A fortnight passed before Littlefinger was strong enough to leave Riverrun, but her lord father forbade her to visit him in the tower where he lay abed. Lysa helped their maester nurse him; she had been softer and shyer in those days. Edmure had called on him as well, but Petyr had sent him away. Her brother had acted as Brandon’s squire at the duel, and Littlefinger would not forgive that. As soon as he was strong enough to be moved, Lord Hoster Tully sent Petyr Baelish away in a closed litter, to finish his healing on the Fingers, upon the windswept jut of rock where he’d been born.

The ringing clash of steel on steel jarred Catelyn back to the present. Ser Vardis was coming hard at Bronn, driving into him with shield and sword. The sellsword scrambled backward, checking each blow, stepping lithely over rock and root, his eyes never leaving his foe. He was quicker, Catelyn saw; the knight’s silvered sword never came near to touching him, but his own ugly grey blade hacked a notch from Ser Vardis’s shoulder plate.

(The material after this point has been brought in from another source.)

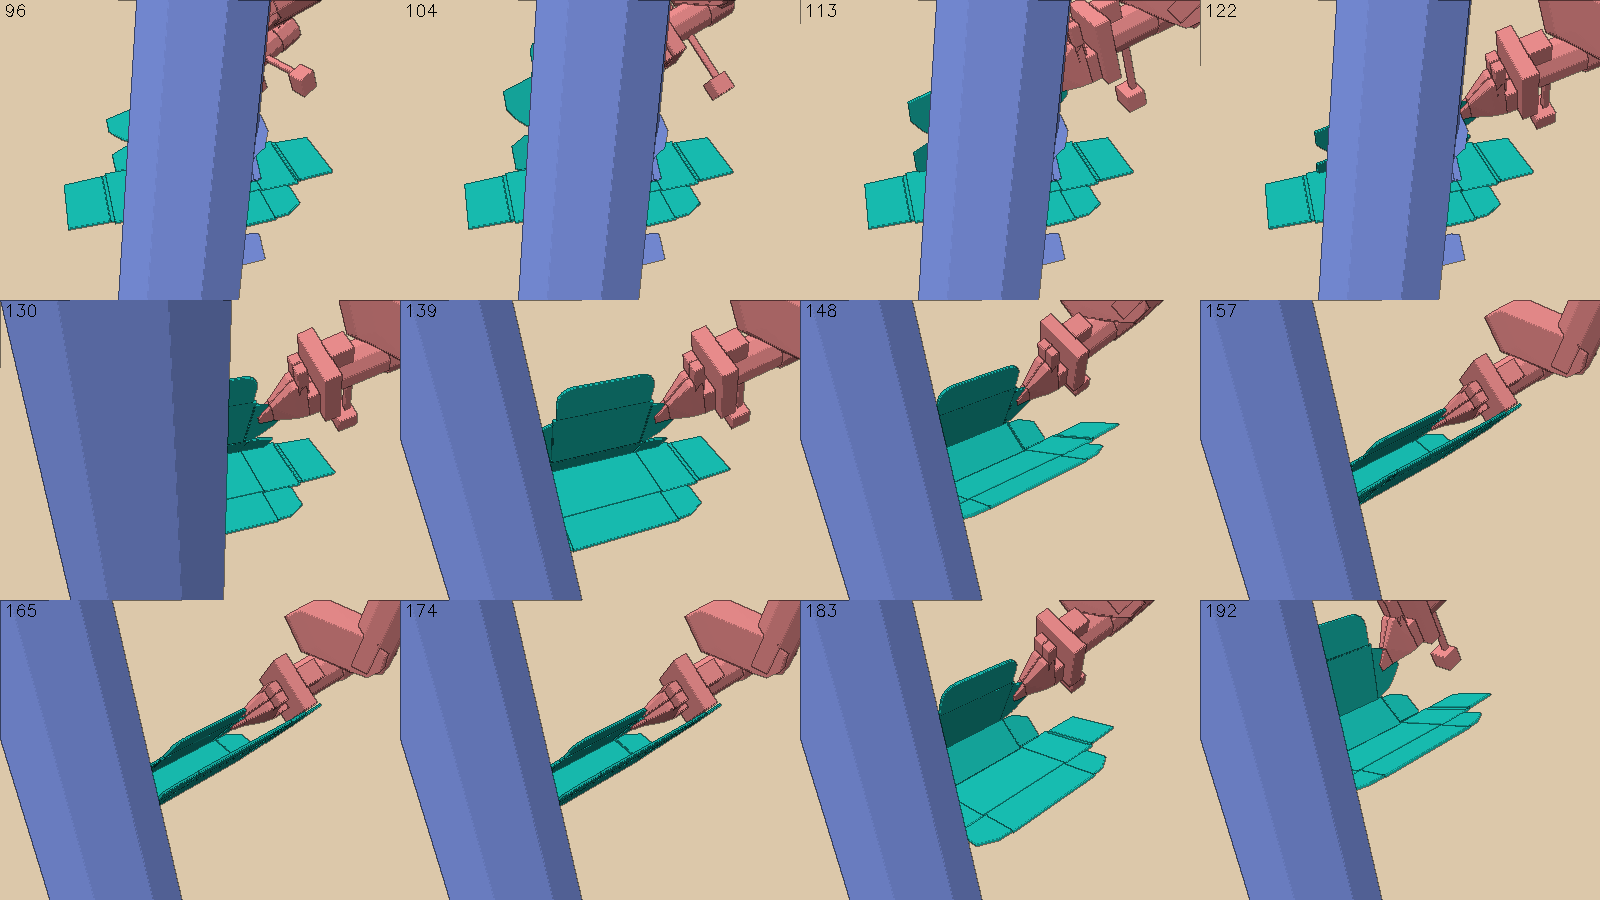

The brief flurry of fighting ended as swiftly as it had begun when Bronn sidestepped and slid behind the statue of the weeping woman. Ser Vardis lunged at where he had been, striking a spark off the pale marble of Alyssa’s thigh.

“They’re not fighting good, Mother,” the Lord of the Eyrie complained. “I want them to fight.”

“They will, sweet baby,” his mother soothed him. “The sellsword can’t run all day.”

Some of the lords on Lysa’s terrace were making wry jests as they refilled their wine cups, but across the garden, Tyrion Lannister’s mismatched eyes watched the champions dance as if there were nothing else in the world.

Bronn came out from behind the statue hard and fast, still moving left, aiming a two-handed cut at the knight’s unshielded right side. Ser Vardis blocked, but clumsily, and the sellsword’s blade flashed upward at his head. Metal rang, and a falcon’s wing collapsed with a crunch. Ser Vardis took a half step back to brace himself, raised his shield. Oak chips flew as Bronn’s sword hacked at the wooden wall. The sellsword stepped left again, away from the shield, and caught Ser Vardis across the stomach, the razor edge of his blade leaving a bright gash when it bit into the knight’s plate.